Takie tradycyjne potrawy ze śledzi posiada niemal każdy rejon, jednak szczególne walory mają potrawy przyrządzane na terenach, które mają dostęp do świeżych ryb prosto z morza. Jednym z bardziej popularnych dań przyrządzanych właśnie na takim terenie, jest śledź po kaszubsku. Najlepiej jest przygotować je ze śledzi świeżych, a jeśli takich nie posiadamy, możemy wykorzystać śledzie solone.

Nie ma jednego, prawidłowego i słusznego sposobu podawania śledzia po kaszubsku. Niektóre przepisy uwzględniają dodanie do śledzia rodzynek, inne, dzięki ostrej papryce, przypominają nieco śledzie po meksykańsku. Jednym co łączy wszystkie przepisy na śledzia po kaszubsku, jest marynata.

Przepis podstawowy:

1 kg świeżych śledzi

2 cebule

½ szkl. oleju

Marynata:

¼ szkl. octu (6%)

liść laurowy

po ½ łyżeczki pieprzu, ziela angielskiego i goździków

1 ½ łyżeczki soli

1,5 szklanki wody, ocet, sól i przyprawy zagotowujemy w garnku i pozostawiamy do ostygnięcia. Oczyszczone, umyte i odfiletowane śledzie wkładamy do zalewy na co najmniej 24 godz. Obraną cebulę kroimy w talarki. Śledzie wyjmujemy z zalewy, osączamy i kroimy na małe kawałki. Układamy w słoiku warstwami śledzie i cebulę. Zalewamy wszystko olejem i pozostawiamy na 2-3 dni w lodówce.

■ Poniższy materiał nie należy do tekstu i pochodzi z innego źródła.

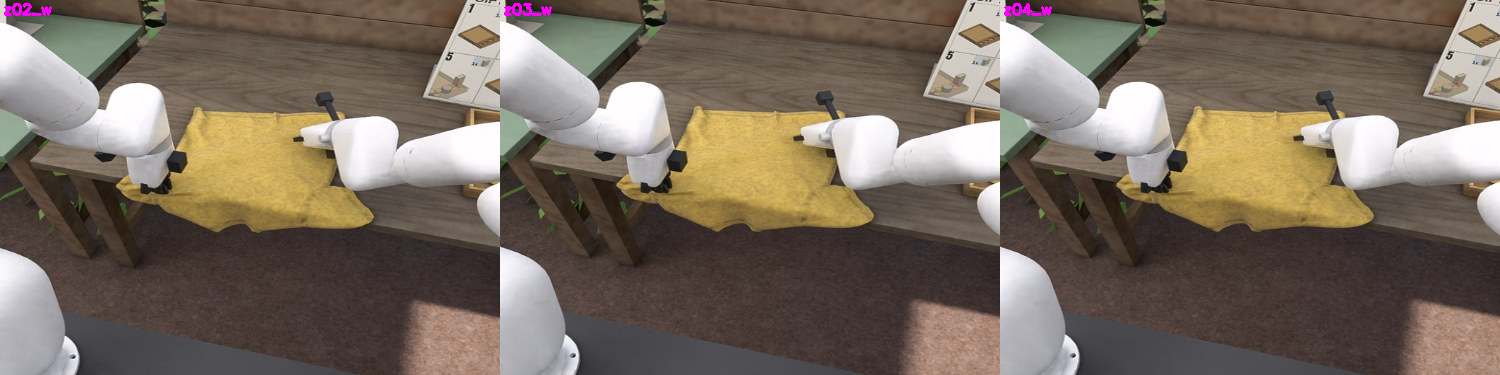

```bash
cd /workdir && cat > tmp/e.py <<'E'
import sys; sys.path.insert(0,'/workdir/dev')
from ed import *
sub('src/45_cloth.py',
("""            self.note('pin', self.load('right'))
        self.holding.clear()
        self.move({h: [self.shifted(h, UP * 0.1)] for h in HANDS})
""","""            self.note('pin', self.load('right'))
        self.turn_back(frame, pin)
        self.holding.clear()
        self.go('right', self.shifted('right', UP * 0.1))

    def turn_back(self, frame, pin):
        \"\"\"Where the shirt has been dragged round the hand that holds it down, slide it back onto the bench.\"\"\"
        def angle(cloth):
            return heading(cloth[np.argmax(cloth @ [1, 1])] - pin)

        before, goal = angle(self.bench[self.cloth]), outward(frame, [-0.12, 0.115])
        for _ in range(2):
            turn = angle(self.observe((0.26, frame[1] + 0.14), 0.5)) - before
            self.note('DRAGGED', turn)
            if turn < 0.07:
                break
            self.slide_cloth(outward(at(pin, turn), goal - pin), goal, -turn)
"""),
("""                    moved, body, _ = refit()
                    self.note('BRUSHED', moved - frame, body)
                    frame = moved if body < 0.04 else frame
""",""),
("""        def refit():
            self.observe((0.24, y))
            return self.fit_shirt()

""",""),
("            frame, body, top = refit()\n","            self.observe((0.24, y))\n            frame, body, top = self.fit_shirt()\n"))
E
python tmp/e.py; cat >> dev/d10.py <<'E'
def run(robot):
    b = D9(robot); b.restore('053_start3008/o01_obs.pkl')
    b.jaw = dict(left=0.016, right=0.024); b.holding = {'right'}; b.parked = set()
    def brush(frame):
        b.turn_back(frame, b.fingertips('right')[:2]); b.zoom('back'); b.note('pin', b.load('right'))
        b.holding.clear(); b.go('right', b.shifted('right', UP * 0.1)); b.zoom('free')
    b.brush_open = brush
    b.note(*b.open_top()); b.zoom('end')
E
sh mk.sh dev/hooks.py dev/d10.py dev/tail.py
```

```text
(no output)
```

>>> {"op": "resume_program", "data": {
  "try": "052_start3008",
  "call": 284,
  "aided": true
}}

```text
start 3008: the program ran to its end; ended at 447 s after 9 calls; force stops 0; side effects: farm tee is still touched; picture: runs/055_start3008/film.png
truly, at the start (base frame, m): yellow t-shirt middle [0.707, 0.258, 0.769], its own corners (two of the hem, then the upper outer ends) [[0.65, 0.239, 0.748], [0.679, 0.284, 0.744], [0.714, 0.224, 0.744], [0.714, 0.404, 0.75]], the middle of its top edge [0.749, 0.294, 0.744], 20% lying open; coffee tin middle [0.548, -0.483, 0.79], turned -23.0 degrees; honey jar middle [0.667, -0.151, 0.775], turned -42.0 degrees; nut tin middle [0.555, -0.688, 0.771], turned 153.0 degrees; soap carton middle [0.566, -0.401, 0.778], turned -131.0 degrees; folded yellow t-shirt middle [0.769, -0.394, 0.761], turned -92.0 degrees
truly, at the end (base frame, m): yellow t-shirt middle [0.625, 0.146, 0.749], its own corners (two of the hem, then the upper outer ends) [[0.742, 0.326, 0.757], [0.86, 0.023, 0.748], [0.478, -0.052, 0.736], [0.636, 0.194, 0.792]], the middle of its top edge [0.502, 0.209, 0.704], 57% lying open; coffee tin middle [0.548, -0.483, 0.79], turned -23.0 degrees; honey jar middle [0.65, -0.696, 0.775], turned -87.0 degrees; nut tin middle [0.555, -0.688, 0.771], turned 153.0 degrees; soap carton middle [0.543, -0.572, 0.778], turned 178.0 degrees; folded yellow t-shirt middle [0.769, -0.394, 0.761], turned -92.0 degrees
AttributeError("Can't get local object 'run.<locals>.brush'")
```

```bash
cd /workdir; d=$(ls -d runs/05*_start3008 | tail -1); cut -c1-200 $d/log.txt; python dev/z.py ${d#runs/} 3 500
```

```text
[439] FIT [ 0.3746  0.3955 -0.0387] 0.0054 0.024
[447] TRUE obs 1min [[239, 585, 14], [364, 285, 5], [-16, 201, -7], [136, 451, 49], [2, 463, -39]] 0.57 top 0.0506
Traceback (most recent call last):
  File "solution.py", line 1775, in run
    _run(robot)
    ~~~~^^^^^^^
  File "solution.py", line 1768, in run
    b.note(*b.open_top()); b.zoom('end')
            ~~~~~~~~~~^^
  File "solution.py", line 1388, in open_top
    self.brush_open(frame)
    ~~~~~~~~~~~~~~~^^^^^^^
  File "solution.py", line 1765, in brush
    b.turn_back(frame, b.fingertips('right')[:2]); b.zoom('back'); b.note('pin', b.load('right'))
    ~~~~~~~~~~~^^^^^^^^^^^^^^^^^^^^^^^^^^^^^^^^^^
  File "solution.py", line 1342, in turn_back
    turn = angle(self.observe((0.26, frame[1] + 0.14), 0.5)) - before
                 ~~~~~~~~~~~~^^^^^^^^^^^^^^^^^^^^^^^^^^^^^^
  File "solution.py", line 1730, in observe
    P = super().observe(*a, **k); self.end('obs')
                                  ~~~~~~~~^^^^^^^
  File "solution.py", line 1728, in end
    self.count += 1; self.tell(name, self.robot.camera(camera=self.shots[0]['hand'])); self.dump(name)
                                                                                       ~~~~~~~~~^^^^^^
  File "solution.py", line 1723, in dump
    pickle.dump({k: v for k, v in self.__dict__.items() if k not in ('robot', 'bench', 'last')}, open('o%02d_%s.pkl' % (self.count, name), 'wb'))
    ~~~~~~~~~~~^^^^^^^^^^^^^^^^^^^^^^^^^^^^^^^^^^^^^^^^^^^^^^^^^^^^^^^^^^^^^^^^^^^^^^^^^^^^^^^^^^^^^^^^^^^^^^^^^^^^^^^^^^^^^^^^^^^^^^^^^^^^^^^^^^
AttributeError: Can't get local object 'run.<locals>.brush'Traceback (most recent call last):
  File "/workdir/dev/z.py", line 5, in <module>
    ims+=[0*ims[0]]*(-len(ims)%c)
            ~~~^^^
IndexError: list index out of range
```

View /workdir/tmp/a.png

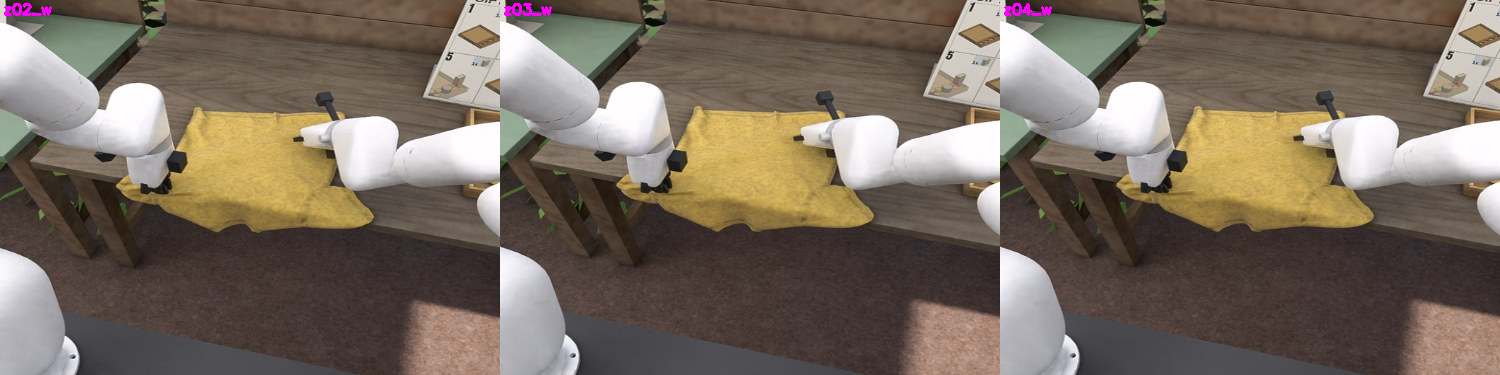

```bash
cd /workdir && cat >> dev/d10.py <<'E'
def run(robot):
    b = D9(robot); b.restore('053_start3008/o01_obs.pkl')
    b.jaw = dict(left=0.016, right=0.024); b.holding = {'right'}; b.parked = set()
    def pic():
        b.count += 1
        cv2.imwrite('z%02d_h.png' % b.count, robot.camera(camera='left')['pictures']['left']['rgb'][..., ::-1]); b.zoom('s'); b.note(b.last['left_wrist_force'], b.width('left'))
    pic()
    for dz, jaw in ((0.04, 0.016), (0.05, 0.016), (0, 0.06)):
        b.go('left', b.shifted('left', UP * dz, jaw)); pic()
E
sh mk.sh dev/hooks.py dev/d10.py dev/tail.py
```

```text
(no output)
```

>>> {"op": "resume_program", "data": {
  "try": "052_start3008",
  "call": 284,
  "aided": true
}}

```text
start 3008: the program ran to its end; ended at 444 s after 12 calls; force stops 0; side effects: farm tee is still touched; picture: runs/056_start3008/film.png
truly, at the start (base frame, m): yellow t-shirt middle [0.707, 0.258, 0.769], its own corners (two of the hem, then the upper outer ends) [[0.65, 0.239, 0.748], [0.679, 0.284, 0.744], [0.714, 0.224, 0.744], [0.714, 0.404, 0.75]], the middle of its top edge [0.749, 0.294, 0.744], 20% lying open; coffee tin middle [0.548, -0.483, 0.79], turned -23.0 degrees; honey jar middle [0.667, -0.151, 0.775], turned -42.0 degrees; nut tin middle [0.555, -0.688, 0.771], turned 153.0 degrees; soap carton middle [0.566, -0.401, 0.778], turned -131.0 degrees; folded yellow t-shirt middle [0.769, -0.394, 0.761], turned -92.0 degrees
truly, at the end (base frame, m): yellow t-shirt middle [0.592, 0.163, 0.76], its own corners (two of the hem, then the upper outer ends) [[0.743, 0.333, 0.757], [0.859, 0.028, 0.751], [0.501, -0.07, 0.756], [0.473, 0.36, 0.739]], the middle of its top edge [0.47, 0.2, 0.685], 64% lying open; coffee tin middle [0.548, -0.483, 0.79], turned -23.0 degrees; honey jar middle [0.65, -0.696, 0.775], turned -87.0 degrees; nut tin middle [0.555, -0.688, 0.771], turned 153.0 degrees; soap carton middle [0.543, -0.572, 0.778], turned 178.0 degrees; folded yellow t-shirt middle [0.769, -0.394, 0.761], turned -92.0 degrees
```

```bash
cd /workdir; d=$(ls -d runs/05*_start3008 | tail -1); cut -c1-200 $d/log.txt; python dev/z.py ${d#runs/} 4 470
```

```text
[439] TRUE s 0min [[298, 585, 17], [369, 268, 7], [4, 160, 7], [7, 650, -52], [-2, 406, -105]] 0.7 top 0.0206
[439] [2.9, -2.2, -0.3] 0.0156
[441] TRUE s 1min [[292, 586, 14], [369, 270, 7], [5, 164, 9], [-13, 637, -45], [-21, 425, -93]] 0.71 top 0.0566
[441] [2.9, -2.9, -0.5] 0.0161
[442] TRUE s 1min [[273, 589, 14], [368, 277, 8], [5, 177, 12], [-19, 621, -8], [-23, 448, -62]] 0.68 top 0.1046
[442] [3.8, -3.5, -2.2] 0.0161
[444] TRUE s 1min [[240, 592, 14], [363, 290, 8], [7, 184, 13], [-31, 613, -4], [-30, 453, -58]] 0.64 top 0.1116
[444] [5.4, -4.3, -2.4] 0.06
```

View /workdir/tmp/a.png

Tak jak w przypadku różnych śledziowych sałatek warstwowych, bardzo ważne jest by poszczególne składniki dania odpowiednio się „przegryzły”. Dlatego też, niezależni czy są to właśnie śledzie po kaszubsku, czy też śledzie pod pierzynką, zawsze danie należy przygotować przynajmniej dobę przed podaniem. Podstawową wersję śledzia po kaszubsku można podawać z ciemnym pieczywem jako przystawkę śledziową. Jednak w wersji z sosem może służyć także jako danie obiadowe lub zastąpić sałatkę sztuba na wieczerzy wigilijnej.

Do takiej potrawy dodatkowo potrzebujemy jeszcze:

2 łyżki rodzynek

2-3 łyżki białego wina

1/3 szkl. ketchupu

1/3 szkl. oleju

1 łyżka drobno pokrojonej marynowanej czerwonej papryki

1 łyżka posiekanej natki pietruszki

Śledzia marynujemy tak jak we wcześniejszym przepisie. Umyte rodzynki zalewamy winem na 20 min. Śledzie wyjmujemy z marynaty i kroimy w ukośne, wąskie paski, zwijamy w koreczki. Układamy na półmisku, w środek każdego koreczka wkładamy rodzynkę. Ketchup mieszamy z olejem, dodajemy paprykę, natkę, doprawiamy pieprzem. Śledzie polewamy sosem, wstawiamy na 2 godz. do lodówki.